巡礼が3人、古びた松の木の下で休んでいるが寺の境内のように見える。
白い法衣を着て菅笠を被り、草鞋を履いている。また長い杖を持って、原始的な背負い袋を持っている。右側の巡礼は、首の周りに数珠をかけている。菅笠には「金」と「同行」の文字が書いてあるが、これは香川県の金刀比羅宮(金毘羅さんの名前の方が有名)への巡礼の途中であることを物語っている。
日本の巡礼には、大きく二つのタイプがある。一つは一連の寺、神社や聖地を巡る遍路で、もう一つは富士山や三重県の伊勢神宮のような特定の一つの聖地に参詣するもの。

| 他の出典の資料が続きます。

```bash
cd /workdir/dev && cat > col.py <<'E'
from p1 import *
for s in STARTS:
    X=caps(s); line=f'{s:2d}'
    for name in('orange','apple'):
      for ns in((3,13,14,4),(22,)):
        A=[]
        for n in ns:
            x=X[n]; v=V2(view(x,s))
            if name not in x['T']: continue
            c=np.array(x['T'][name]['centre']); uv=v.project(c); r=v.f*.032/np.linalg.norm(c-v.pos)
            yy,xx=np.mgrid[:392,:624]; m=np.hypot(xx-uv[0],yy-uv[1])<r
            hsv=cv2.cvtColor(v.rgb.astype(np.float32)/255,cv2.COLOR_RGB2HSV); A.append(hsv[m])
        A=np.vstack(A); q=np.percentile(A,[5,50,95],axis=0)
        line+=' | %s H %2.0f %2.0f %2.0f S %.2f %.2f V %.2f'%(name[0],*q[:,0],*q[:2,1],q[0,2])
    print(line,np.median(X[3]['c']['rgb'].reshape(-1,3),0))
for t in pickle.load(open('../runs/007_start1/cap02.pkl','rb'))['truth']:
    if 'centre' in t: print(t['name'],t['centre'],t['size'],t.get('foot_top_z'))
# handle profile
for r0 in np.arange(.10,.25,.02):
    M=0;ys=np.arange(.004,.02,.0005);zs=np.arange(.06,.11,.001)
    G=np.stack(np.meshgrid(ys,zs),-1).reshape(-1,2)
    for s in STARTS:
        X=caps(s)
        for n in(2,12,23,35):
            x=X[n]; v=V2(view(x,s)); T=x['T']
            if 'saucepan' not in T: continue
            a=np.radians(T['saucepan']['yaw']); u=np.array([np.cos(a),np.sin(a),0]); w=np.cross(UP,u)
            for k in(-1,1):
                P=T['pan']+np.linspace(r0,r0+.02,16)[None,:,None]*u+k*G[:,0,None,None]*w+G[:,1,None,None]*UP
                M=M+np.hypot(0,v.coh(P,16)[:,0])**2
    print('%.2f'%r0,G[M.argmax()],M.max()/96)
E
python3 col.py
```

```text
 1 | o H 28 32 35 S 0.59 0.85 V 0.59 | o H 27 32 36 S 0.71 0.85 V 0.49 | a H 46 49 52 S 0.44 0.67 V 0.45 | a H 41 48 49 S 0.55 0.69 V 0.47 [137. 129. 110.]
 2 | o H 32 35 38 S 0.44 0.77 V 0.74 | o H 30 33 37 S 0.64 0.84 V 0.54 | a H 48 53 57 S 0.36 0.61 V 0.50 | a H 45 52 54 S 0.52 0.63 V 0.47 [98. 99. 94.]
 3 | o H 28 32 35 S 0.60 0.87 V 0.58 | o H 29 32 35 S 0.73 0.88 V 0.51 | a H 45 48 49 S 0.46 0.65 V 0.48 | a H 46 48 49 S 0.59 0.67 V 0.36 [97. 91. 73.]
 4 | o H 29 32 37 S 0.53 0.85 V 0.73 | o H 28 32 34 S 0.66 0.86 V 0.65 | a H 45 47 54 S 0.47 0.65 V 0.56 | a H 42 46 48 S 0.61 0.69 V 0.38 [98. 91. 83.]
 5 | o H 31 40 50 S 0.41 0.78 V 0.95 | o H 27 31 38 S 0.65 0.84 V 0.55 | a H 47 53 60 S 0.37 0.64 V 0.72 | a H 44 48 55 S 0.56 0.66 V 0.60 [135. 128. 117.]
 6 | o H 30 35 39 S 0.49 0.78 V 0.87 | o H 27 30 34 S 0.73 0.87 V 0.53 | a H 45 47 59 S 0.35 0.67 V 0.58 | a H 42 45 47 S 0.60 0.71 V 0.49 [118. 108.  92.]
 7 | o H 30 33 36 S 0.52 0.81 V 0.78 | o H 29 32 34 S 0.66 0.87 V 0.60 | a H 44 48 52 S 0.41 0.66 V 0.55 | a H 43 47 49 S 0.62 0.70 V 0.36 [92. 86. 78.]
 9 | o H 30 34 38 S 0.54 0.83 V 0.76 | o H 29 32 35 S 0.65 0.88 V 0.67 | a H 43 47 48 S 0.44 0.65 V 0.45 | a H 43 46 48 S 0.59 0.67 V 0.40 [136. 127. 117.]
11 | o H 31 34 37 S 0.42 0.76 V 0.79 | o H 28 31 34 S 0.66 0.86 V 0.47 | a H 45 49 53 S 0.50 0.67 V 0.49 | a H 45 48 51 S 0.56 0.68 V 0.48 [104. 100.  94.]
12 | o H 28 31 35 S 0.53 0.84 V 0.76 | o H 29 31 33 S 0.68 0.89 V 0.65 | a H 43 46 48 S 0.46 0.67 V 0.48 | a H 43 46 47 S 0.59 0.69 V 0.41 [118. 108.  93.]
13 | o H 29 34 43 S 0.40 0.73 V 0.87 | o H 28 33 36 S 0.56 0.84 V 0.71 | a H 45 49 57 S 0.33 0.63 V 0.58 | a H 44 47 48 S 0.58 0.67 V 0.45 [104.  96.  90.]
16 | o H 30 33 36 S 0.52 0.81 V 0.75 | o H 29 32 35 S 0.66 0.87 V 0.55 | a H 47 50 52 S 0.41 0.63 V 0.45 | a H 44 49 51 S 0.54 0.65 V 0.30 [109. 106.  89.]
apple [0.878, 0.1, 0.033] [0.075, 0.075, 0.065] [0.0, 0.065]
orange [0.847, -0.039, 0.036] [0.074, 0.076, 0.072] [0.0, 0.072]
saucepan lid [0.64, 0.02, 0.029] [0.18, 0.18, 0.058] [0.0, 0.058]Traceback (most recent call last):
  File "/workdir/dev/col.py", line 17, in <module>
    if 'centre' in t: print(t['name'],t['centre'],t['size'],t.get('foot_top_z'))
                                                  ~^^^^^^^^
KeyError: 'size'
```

日本で巡礼が始まったのは奈良時代(710~794)だが、実際に普及するようになったのは平安時代(794~1185)になってからで、その頃は概してエリート階級のものだった。江戸時代(1603~1863)には、巡礼は一般民衆の間に大変普及して、殆ど全ての人が一生に一度は巡礼に出るものとされたほどだった。明治時代になっても、人気は明らかに衰えたものの、未だ普通に行なわれていた。
巡礼に出る人々は、夫々に理由があった。信仰のためであったり、病気が治るのを神仏に祈るためだったり、或いは聖衣、聖人のミイラ、決して枯れることのない井戸、血の涙を流す像などに身近に接したいという場合もあった。江戸時代には旅行は厳しく制限されていたので、旅をするのはこれしかないから巡礼に出るという場合もあった。そこで、巡礼が参詣する所は世俗的な娯楽で有名になった。
外国人でこれを見た人々は、例外なく日本の巡礼の敬虔さに疑いを呈している。あるアメリカ人旅行者の書いたものには、日本の巡礼は「イタリアの農夫でもやらないくらい悦楽と信仰を一つにしている。金があれば使う。吝嗇の悪徳は日本にはない。」1とある。
イギリスの日本学者として有名なバジル・ホール・チェンバレン(1850~1935)は、東京帝国大学の教授で小泉八雲の友人だったが、「Things Japanese」の中で日本の巡礼に対する自分の印象を書いている。2
「日本人はよく言われているように、宗教については軽く考えている。伊勢などの信仰の目的になっている土地は、夜の娯楽でも知られている。どの特定の神社の場合でも、そこでの信仰について細かく詮索されたことはない。金毘羅は仏教だったが、現在の政府の命令を受けて今では神道である。それでも巡礼はそこに集まるので、聖職者が神学的に逸脱しても、神社の名前の持つ神聖さがそれを上回る。」 … 「多くの人々が休暇を楽しんでいるに過ぎないことは、疑いの余地がなく、そこで見られるのは大きな保養地の場面である。幸せな人々が楽しむために押しかけて、その序でに、間違いなく皆と同じことをするように、鐘を鳴らしたり、賽銭をあげたりして少しばかり祈りを捧げるのだ。」
しかし大変真剣な巡礼も多かった。例えば弘法大師(774~835)ゆかりの四国にある88箇所の霊場を巡礼するのは、極めて真剣でなければできないことだった。現在の健康なハイカーでも、この1,600キロに及ぶ長い道のりを辿るには2ヶ月かかる。昔は歩き通せない人が多かった。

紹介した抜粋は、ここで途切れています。